In addition to enhanced delivery to tumors, the modular nature of small proteins like HAC–PD-1 enables facile combination with other immunotherapeutics. This is a key consideration in light of the impressive efficacy of combined checkpoint blockade with nivolumab (anti–PD-1) and ipilimumab (anti-CTLA4) in melanoma patients (24) as well as numerous preclinical studies that have demonstrated synergy between antibodies targeting PD-1:PD-L1 and additional immunomodulatory pathways, such as TIM-3 (25), LAG-3 (26), GITR (27), OX-40 (28), and 4-1BB (29). In the case of HAC–PD-1, multispecific agents targeting synergistic immunomodulatory pathways can readily be elaborated by simply fusing multiple small protein modules, including other engineered receptor decoys or single-domain antibodies. This design leverages the coexpression of different immune checkpoint ligands and/or receptors on the same cells to provide enhanced avidity, and thus potency, to the combined agent. Furthermore, multispecific therapeutics could simplify treatment regimens by reducing the number of separately administered drugs and, by extension, reduce the costs associated with their separate manufacture and development.

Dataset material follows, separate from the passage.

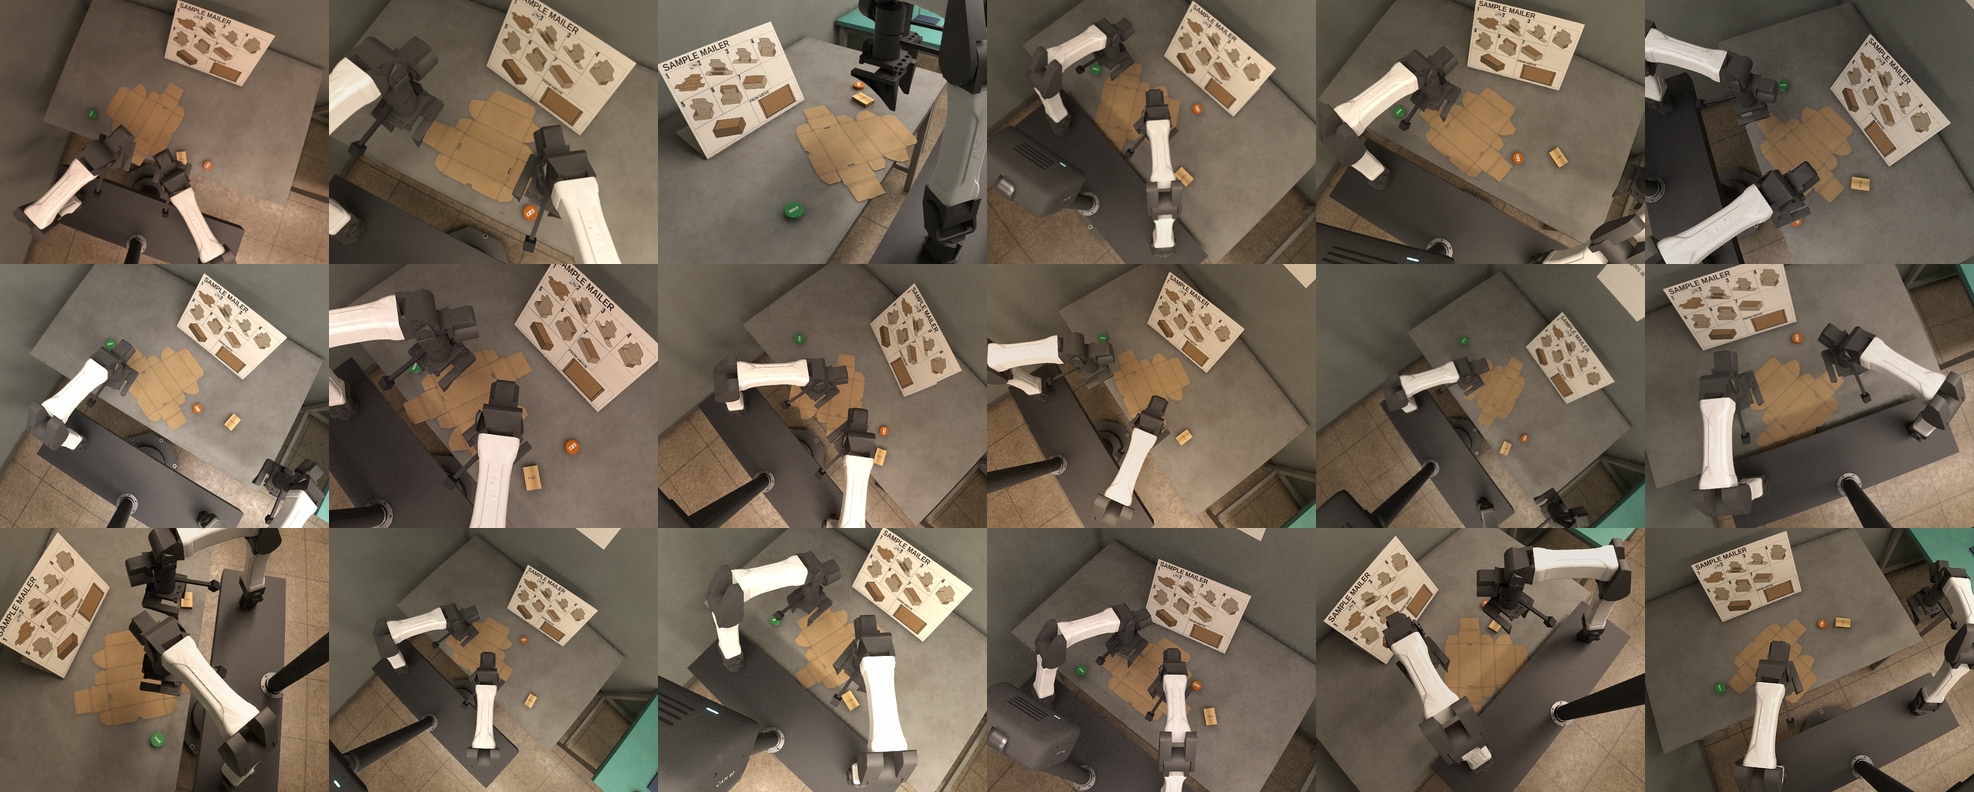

In considering small proteins as therapeutics, their size presents an important trade-off; although a decreased molecular weight enhances tumor penetration, it also results in increased glomerular filtration and renal losses. Consequently, HAC–PD-1 and other small PD-1:PD-L1 antagonists may need to be administered frequently or continuously to achieve a maximal therapeutic effect. By contrast, the long serum half-life of antibodies in humans makes dosing possible at convenient intervals spaced weeks apart. However, our data indicate that this convenience is counterweighed by the submaximal efficacy of antibodies in the immunotherapeutic setting. Additional study is necessary to determine an optimal balance between classical measures of pharmacokinetics such as drug serum half-life and more direct correlates of therapeutic effectiveness (e.g., target receptor occupancy in tumors).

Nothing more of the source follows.